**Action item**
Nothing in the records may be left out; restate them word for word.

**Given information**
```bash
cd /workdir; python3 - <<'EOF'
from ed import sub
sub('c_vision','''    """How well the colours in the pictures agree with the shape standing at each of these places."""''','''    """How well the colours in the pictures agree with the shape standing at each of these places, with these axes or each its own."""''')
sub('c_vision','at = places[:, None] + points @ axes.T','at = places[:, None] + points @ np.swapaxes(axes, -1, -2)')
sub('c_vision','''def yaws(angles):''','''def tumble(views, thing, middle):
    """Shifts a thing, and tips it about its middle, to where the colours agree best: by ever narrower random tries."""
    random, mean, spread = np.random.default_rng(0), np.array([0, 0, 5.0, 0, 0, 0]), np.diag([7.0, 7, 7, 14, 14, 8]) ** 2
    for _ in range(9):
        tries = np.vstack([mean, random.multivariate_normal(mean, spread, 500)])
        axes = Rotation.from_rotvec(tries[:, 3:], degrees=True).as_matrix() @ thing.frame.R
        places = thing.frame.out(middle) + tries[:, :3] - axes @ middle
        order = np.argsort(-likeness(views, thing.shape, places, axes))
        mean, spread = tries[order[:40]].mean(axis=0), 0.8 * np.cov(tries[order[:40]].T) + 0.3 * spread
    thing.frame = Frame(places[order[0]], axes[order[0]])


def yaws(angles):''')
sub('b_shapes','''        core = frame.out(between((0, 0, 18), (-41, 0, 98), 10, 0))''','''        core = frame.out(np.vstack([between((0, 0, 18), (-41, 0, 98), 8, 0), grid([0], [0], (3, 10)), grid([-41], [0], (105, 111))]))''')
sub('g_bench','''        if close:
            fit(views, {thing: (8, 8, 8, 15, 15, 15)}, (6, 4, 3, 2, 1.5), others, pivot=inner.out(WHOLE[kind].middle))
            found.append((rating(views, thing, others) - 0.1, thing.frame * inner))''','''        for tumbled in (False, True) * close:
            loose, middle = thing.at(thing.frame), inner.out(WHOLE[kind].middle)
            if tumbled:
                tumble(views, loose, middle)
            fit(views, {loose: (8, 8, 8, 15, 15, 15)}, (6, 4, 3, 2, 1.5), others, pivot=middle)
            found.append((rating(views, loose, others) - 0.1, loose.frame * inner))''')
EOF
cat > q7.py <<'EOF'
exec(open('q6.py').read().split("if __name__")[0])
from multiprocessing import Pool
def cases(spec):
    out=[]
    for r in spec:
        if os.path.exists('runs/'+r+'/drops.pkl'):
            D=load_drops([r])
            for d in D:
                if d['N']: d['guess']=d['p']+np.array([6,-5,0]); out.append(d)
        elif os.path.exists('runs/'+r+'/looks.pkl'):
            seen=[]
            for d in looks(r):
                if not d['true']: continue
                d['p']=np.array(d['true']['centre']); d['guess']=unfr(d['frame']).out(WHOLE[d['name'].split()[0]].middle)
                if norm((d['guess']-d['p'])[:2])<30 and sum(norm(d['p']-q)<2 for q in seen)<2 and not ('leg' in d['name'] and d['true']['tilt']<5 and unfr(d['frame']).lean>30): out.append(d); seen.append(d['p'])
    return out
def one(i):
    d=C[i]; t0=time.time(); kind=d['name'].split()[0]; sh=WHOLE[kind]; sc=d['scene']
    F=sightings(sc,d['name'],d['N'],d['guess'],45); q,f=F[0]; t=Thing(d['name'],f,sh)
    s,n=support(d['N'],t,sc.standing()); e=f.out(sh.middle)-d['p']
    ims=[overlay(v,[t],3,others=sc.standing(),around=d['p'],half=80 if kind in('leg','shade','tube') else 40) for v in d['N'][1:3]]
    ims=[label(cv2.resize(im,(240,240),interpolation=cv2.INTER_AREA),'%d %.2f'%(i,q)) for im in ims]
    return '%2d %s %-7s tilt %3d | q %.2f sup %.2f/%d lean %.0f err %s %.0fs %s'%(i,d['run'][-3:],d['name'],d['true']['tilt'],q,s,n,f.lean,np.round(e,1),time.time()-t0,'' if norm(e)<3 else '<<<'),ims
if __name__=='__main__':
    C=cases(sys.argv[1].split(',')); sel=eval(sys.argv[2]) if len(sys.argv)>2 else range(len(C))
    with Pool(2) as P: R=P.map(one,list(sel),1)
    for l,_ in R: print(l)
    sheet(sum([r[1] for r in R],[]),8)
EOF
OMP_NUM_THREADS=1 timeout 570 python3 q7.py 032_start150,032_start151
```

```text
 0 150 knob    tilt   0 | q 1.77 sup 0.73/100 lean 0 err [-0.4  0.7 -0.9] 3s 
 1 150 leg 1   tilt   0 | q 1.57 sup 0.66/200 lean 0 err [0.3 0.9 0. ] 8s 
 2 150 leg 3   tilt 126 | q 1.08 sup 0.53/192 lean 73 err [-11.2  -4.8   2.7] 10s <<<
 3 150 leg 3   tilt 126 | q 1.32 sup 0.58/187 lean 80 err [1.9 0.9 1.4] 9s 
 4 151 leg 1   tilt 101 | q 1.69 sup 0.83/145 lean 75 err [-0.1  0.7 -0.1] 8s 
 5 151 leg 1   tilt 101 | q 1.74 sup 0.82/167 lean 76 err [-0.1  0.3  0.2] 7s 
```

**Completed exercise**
```bash
cd /workdir; python3 - <<'EOF'
from ed import sub
sub('c_vision','''    """How well the colours in the pictures agree with the shape standing at each of these places."""''','''    """How well the colours in the pictures agree with the shape standing at each of these places, with these axes or each its own."""''')
sub('c_vision','at = places[:, None] + points @ axes.T','at = places[:, None] + points @ np.swapaxes(axes, -1, -2)')
sub('c_vision','''def yaws(angles):''','''def tumble(views, thing, middle):
    """Shifts a thing, and tips it about its middle, to where the colours agree best: by ever narrower random tries."""
    random, mean, spread = np.random.default_rng(0), np.array([0, 0, 5.0, 0, 0, 0]), np.diag([7.0, 7, 7, 14, 14, 8]) ** 2
    for _ in range(9):
        tries = np.vstack([mean, random.multivariate_normal(mean, spread, 500)])
        axes = Rotation.from_rotvec(tries[:, 3:], degrees=True).as_matrix() @ thing.frame.R
        places = thing.frame.out(middle) + tries[:, :3] - axes @ middle
        order = np.argsort(-likeness(views, thing.shape, places, axes))
        mean, spread = tries[order[:40]].mean(axis=0), 0.8 * np.cov(tries[order[:40]].T) + 0.3 * spread
    thing.frame = Frame(places[order[0]], axes[order[0]])


def yaws(angles):''')
sub('b_shapes','''        core = frame.out(between((0, 0, 18), (-41, 0, 98), 10, 0))''','''        core = frame.out(np.vstack([between((0, 0, 18), (-41, 0, 98), 8, 0), grid([0], [0], (3, 10)), grid([-41], [0], (105, 111))]))''')
sub('g_bench','''        if close:
            fit(views, {thing: (8, 8, 8, 15, 15, 15)}, (6, 4, 3, 2, 1.5), others, pivot=inner.out(WHOLE[kind].middle))
            found.append((rating(views, thing, others) - 0.1, thing.frame * inner))''','''        for tumbled in (False, True) * close:
            loose, middle = thing.at(thing.frame), inner.out(WHOLE[kind].middle)
            if tumbled:
                tumble(views, loose, middle)
            fit(views, {loose: (8, 8, 8, 15, 15, 15)}, (6, 4, 3, 2, 1.5), others, pivot=middle)
            found.append((rating(views, loose, others) - 0.1, loose.frame * inner))''')
EOF
cat > q7.py <<'EOF'
exec(open('q6.py').read().split("if __name__")[0])
from multiprocessing import Pool
def cases(spec):
    out=[]
    for r in spec:
        if os.path.exists('runs/'+r+'/drops.pkl'):
            D=load_drops([r])
            for d in D:
                if d['N']: d['guess']=d['p']+np.array([6,-5,0]); out.append(d)
        elif os.path.exists('runs/'+r+'/looks.pkl'):
            seen=[]
            for d in looks(r):
                if not d['true']: continue
                d['p']=np.array(d['true']['centre']); d['guess']=unfr(d['frame']).out(WHOLE[d['name'].split()[0]].middle)
                if norm((d['guess']-d['p'])[:2])<30 and sum(norm(d['p']-q)<2 for q in seen)<2 and not ('leg' in d['name'] and d['true']['tilt']<5 and unfr(d['frame']).lean>30): out.append(d); seen.append(d['p'])
    return out
def one(i):
    d=C[i]; t0=time.time(); kind=d['name'].split()[0]; sh=WHOLE[kind]; sc=d['scene']
    F=sightings(sc,d['name'],d['N'],d['guess'],45); q,f=F[0]; t=Thing(d['name'],f,sh)
    s,n=support(d['N'],t,sc.standing()); e=f.out(sh.middle)-d['p']
    ims=[overlay(v,[t],3,others=sc.standing(),around=d['p'],half=80 if kind in('leg','shade','tube') else 40) for v in d['N'][1:3]]
    ims=[label(cv2.resize(im,(240,240),interpolation=cv2.INTER_AREA),'%d %.2f'%(i,q)) for im in ims]
    return '%2d %s %-7s tilt %3d | q %.2f sup %.2f/%d lean %.0f err %s %.0fs %s'%(i,d['run'][-3:],d['name'],d['true']['tilt'],q,s,n,f.lean,np.round(e,1),time.time()-t0,'' if norm(e)<3 else '<<<'),ims
if __name__=='__main__':
    C=cases(sys.argv[1].split(',')); sel=eval(sys.argv[2]) if len(sys.argv)>2 else range(len(C))
    with Pool(2) as P: R=P.map(one,list(sel),1)
    for l,_ in R: print(l)
    sheet(sum([r[1] for r in R],[]),8)
EOF
OMP_NUM_THREADS=1 timeout 570 python3 q7.py 032_start150,032_start151
```

```text
 0 150 knob    tilt   0 | q 1.77 sup 0.73/100 lean 0 err [-0.4  0.7 -0.9] 3s 
 1 150 leg 1   tilt   0 | q 1.57 sup 0.66/200 lean 0 err [0.3 0.9 0. ] 8s 
 2 150 leg 3   tilt 126 | q 1.08 sup 0.53/192 lean 73 err [-11.2  -4.8   2.7] 10s <<<
 3 150 leg 3   tilt 126 | q 1.32 sup 0.58/187 lean 80 err [1.9 0.9 1.4] 9s 
 4 151 leg 1   tilt 101 | q 1.69 sup 0.83/145 lean 75 err [-0.1  0.7 -0.1] 8s 
 5 151 leg 1   tilt 101 | q 1.74 sup 0.82/167 lean 76 err [-0.1  0.3  0.2] 7s 
```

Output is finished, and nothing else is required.